Cell-free receptor-based biosensors

The ability to express and purify modified recombinant signalling proteins such that they retain their biological function in a cell-free context has provided a basis for production of molecular biosensors. Here the authors utilise G-protein coupled receptors (GPCRs) and their G-proteins to detect various binding partners in a cell-free environment. Molecular biology approaches were employed to express these proteins using baculovirus and bacteria, and to alter their characteristics to improve surface-attachment and fluorescent labelling capabilities. Ligand-mediated signalling of a GPCR could be measured (using [³⁵S]GTPgammaS-binding assays) in a reconstituted system with recombinant proteins either free in solution or attached to Ni²⁺-coated beads.
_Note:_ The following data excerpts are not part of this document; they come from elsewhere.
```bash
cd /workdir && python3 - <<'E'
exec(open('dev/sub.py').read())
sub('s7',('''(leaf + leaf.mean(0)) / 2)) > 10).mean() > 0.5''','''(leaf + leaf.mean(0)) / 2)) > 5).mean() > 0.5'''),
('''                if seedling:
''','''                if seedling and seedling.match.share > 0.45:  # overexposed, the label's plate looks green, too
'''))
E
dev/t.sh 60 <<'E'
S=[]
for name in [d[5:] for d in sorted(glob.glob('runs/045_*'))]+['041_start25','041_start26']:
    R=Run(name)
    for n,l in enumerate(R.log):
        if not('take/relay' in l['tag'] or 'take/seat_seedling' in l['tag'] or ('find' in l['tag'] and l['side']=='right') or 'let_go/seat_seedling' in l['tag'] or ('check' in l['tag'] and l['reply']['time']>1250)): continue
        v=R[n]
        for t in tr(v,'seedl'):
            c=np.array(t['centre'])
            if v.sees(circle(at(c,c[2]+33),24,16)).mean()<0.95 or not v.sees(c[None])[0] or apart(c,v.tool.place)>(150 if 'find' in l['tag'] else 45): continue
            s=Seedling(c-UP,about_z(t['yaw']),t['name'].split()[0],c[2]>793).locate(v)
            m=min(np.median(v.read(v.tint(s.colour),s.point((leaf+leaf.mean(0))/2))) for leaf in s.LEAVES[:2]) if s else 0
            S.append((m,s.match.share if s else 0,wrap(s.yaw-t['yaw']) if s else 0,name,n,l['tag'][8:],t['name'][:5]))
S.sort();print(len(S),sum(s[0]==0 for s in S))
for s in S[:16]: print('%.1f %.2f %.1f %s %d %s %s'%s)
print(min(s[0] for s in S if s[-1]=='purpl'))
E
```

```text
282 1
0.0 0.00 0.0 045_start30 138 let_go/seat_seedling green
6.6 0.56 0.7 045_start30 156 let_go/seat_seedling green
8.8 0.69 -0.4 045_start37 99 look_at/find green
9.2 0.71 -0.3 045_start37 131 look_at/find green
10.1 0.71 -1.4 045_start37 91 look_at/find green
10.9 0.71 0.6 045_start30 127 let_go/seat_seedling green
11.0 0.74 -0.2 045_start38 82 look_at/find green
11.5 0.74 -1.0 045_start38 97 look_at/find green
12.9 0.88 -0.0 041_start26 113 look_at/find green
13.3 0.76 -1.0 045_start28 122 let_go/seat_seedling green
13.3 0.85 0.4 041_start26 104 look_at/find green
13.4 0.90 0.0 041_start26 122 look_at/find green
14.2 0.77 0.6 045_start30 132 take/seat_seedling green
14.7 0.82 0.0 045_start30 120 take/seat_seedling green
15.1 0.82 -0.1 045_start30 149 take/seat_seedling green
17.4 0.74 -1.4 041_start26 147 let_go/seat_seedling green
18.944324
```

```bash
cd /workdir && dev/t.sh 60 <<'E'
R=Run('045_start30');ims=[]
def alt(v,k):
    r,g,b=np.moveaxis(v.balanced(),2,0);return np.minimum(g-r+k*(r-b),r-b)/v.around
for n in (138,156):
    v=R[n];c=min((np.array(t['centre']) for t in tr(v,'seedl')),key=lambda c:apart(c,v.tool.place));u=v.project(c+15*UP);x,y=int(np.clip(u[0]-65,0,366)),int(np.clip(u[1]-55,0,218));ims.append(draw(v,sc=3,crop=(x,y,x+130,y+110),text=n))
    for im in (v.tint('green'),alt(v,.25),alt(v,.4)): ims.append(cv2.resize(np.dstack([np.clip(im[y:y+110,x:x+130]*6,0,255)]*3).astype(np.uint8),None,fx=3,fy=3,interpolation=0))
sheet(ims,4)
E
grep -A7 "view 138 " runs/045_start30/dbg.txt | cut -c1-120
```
Affinity of histidine-tagged proteins for a Ni²⁺-coated surface was significantly enhanced by addition of extra histidine residues to the tag, as determined by surface plasmon resonance. This was due to the longer tag occupying, on average, a greater number of available histidine-binding sites. Further, a novel homogeneous fluorescence resonance energy transfer (FRET)-based assay has been developed to detect rearrangements in the G-protein heterotrimer. Investigation of small peptides that can be fused to G-protein subunits, allowing for site-specific fluorescent labelling, was undertaken in order to improve the resolution of the "first generation" FRET assay. By utilizing this improved G-protein heterotrimer "molecular switch", we are developing a generic technology such that a range of GPCRs could be assayed for ligand-mediated activation while attached to surfaces (e.g. on beads or as microarrays) or in solution (e.g. multi-well plates), with increased throughput.